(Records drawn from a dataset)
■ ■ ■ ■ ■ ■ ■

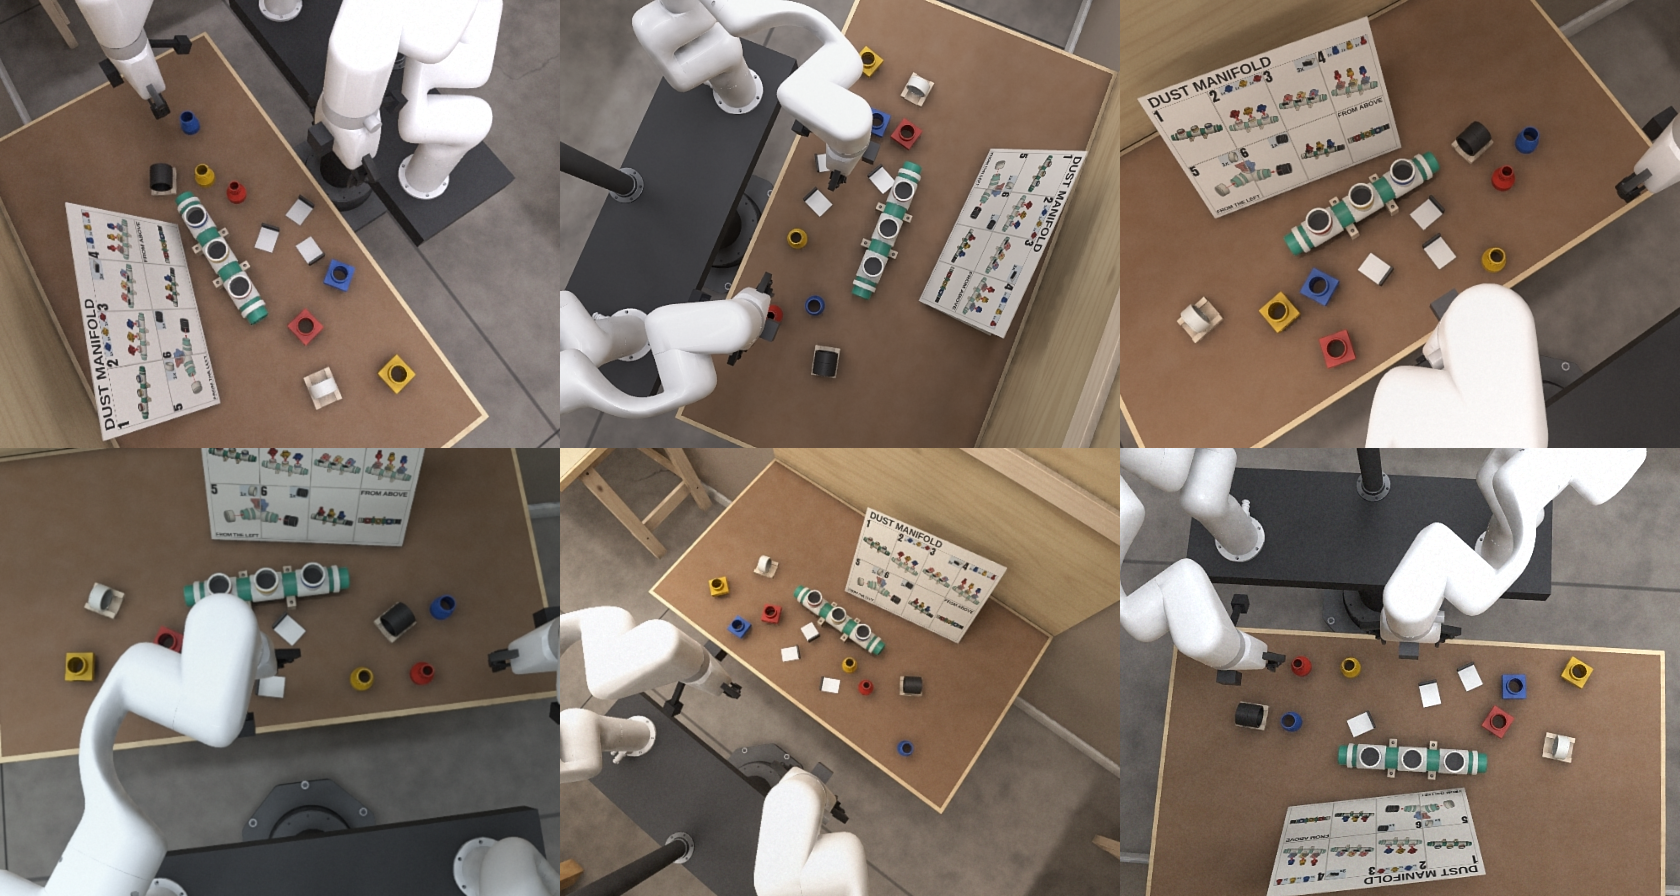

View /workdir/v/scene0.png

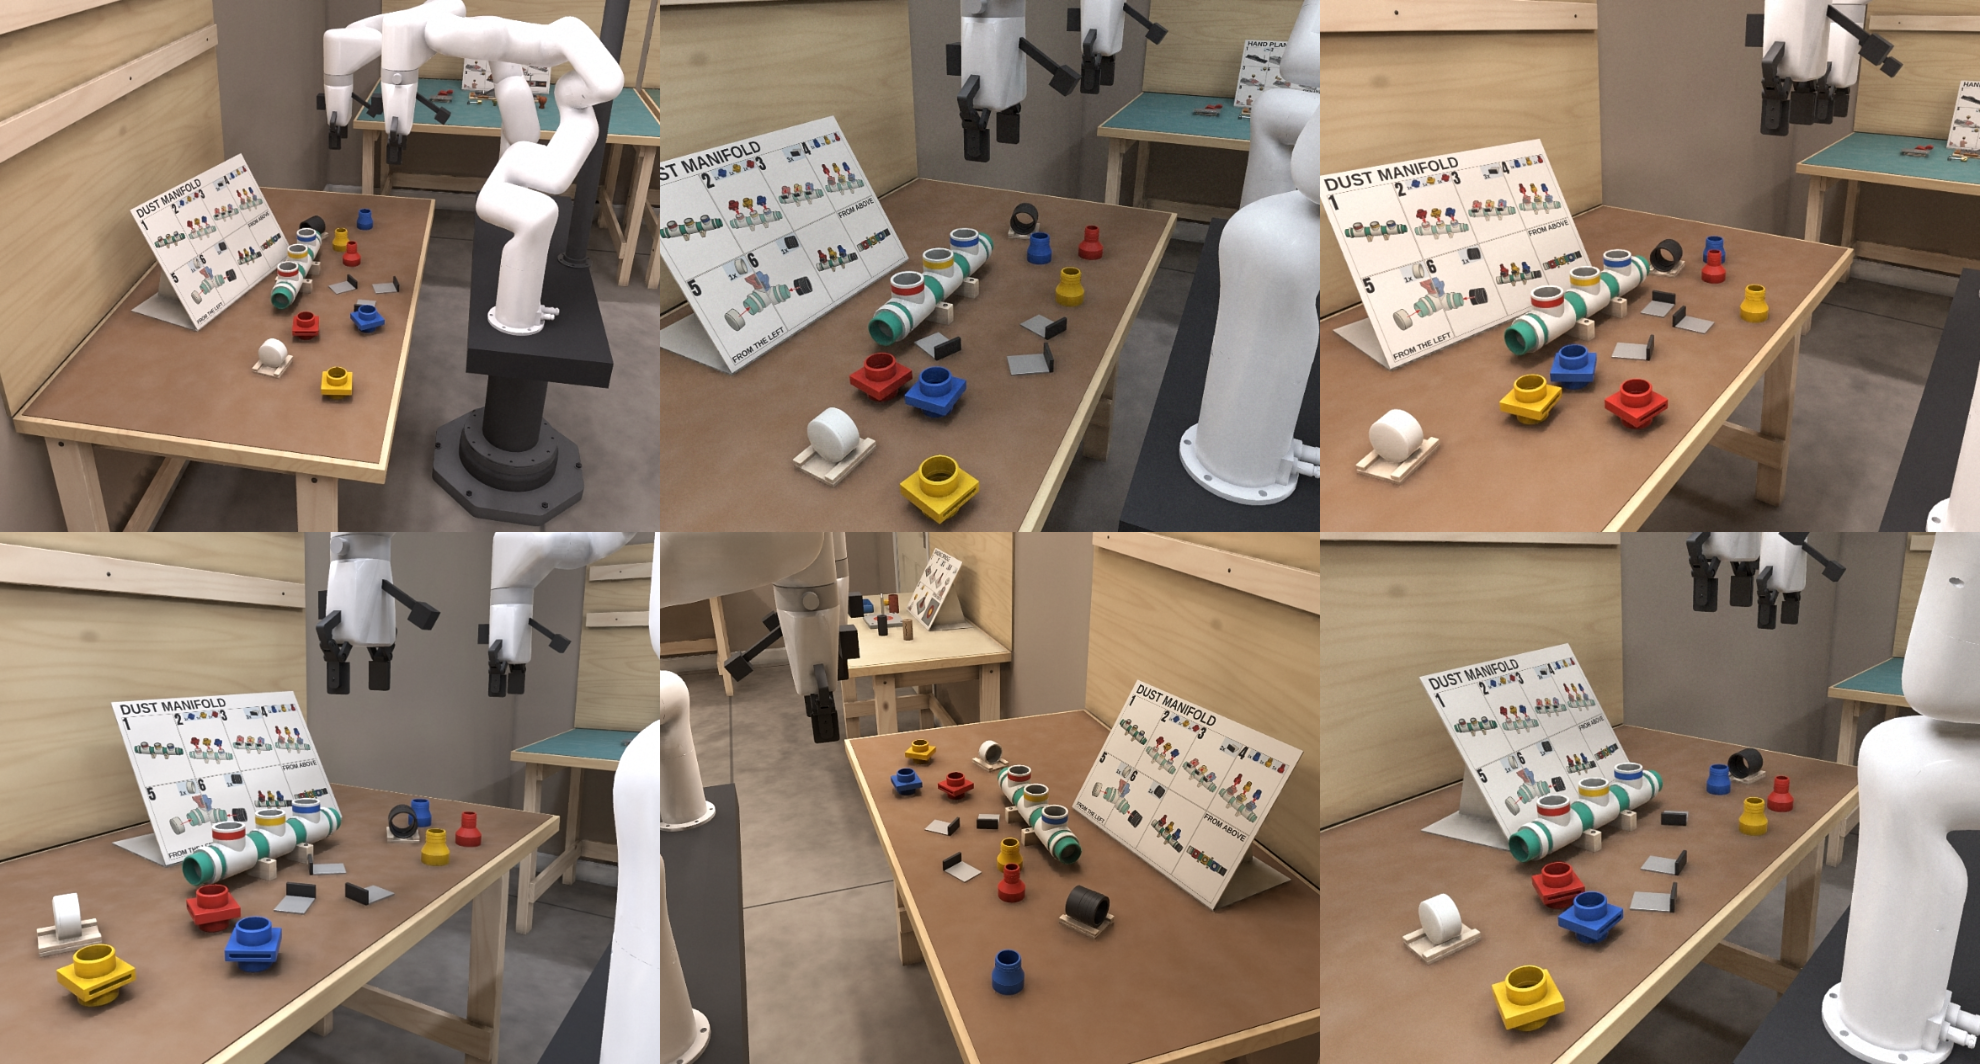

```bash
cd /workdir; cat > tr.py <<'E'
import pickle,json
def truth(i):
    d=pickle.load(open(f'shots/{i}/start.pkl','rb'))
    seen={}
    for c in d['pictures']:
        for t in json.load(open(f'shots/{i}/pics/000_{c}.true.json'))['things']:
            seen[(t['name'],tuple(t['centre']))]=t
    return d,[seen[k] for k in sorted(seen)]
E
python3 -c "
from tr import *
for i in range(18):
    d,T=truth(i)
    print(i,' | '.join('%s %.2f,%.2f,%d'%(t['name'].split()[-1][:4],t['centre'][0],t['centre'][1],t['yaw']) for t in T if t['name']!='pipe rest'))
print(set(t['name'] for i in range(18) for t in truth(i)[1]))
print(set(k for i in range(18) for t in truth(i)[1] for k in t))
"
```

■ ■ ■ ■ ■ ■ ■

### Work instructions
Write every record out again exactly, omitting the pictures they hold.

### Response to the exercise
View /workdir/v/scene0.png


```bash
cd /workdir; cat > tr.py <<'E'
import pickle,json
def truth(i):
    d=pickle.load(open(f'shots/{i}/start.pkl','rb'))
    seen={}
    for c in d['pictures']:
        for t in json.load(open(f'shots/{i}/pics/000_{c}.true.json'))['things']:
            seen[(t['name'],tuple(t['centre']))]=t
    return d,[seen[k] for k in sorted(seen)]
E
python3 -c "
from tr import *
for i in range(18):
    d,T=truth(i)
    print(i,' | '.join('%s %.2f,%.2f,%d'%(t['name'].split()[-1][:4],t['centre'][0],t['centre'][1],t['yaw']) for t in T if t['name']!='pipe rest'))
print(set(t['name'] for i in range(18) for t in truth(i)[1]))
print(set(k for i in range(18) for t in truth(i)[1] for k in t))
"
```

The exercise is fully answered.